The U.S. military has begun preparations to sail a U.S. Navy warship into the Black Sea amid heightened tensions in the Kerch Strait near Crimea. The Pentagon has requested that the State Department inform Turkey of the possible action, CNN reported Wednesday, citing three anonymous officials.
The U.S. is required to notify Turkey of the intent to send a warship through the Bosporus and the Dardanelles, which requires a 15-day notice under the terms of the 1936 Montreux Convention. The treaty also limits the presence of warships from nations that don't border the Black Sea to a maximum of 21 days.
The officials CNN spoke to said the plans to possibly sail a warship into the Black Sea are in response to Russia's actions.
Relations between the two neighbors have been strained further following a Nov. 25 incident in which the Russian coast guard fired upon and seized three Ukrainian naval vessels and their crews off the Crimean Peninsula that Russia annexed from Ukraine. Ukrainian President Petro Poroshenko responded by introducing martial law for 30 days in much of Ukraine. For the duration of martial law, Ukrainian authorities barred entry to all Russian males aged 16 to 60 in a move the Ukrainian leader said was needed to prevent Russia from further destabilizing the country.
Russia and Ukraine traded blame for the confrontation that raised the specter of a full-blown conflict between the neighbors. Ukraine said its vessels were heading to the Sea of Azov in line with international maritime rules, while Russia charged that they had failed to obtain permission to pass through the narrow Kerch Strait that is spanned by a bridge that Russia completed this year. The incident sharply escalated tensions that have been growing between the two countries since Moscow annexed Crimea from Ukraine in 2014.
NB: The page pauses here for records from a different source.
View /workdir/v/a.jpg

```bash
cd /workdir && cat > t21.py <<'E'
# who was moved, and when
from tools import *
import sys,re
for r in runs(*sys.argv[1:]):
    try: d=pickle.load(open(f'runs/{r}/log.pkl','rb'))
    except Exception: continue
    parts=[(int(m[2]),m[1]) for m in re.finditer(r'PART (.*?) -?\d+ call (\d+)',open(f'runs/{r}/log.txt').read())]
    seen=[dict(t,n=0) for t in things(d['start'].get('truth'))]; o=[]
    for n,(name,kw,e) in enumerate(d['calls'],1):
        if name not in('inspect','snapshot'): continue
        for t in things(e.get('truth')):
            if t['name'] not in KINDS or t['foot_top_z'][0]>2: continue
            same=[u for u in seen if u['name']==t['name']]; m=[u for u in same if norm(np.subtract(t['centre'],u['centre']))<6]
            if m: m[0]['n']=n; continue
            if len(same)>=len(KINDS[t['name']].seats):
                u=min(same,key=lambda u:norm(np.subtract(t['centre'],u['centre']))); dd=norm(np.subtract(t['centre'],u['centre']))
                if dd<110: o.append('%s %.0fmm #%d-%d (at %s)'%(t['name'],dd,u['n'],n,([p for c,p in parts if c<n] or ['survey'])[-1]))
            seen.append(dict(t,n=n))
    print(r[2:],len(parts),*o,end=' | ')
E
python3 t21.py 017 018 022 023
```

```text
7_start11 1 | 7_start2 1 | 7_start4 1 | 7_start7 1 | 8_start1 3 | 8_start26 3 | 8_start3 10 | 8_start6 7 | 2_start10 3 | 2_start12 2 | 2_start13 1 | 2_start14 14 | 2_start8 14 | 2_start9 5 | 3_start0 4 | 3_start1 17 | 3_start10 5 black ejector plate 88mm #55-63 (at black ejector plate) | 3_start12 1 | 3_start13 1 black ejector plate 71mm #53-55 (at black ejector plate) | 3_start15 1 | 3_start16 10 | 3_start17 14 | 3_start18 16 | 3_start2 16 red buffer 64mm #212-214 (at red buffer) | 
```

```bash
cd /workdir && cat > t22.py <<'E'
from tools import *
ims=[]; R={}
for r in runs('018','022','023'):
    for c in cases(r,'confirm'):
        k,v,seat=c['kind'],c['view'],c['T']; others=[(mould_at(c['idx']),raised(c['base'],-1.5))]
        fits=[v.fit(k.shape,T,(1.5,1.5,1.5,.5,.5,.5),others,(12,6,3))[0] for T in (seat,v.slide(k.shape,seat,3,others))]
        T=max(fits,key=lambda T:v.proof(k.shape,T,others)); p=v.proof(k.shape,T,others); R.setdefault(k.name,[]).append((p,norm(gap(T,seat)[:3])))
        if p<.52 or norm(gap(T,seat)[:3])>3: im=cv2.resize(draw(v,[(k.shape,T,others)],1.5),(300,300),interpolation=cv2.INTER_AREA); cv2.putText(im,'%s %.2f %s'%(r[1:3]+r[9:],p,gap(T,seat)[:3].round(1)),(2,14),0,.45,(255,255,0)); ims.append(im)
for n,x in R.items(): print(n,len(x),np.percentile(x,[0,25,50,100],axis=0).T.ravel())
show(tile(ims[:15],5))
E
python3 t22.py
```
Amid several recent developments that have ratcheted up U.S.-Russia tensions, the U.S. reportedly sailed a destroyer to the Russian coast, near the Pacific Fleet base in Vladivostok. As part of freedom of navigation operation (FONOP), "The [guided-missile destroyer] McCampbell sailed in the vicinity of Peter the Great Bay to challenge Russia's excessive maritime claims and uphold the rights, freedoms, and lawful uses of the sea enjoyed by the United States and other nations," Pacific Fleet spokeswoman Lt. Rachel McMarr said in a statement, as reported by CNN.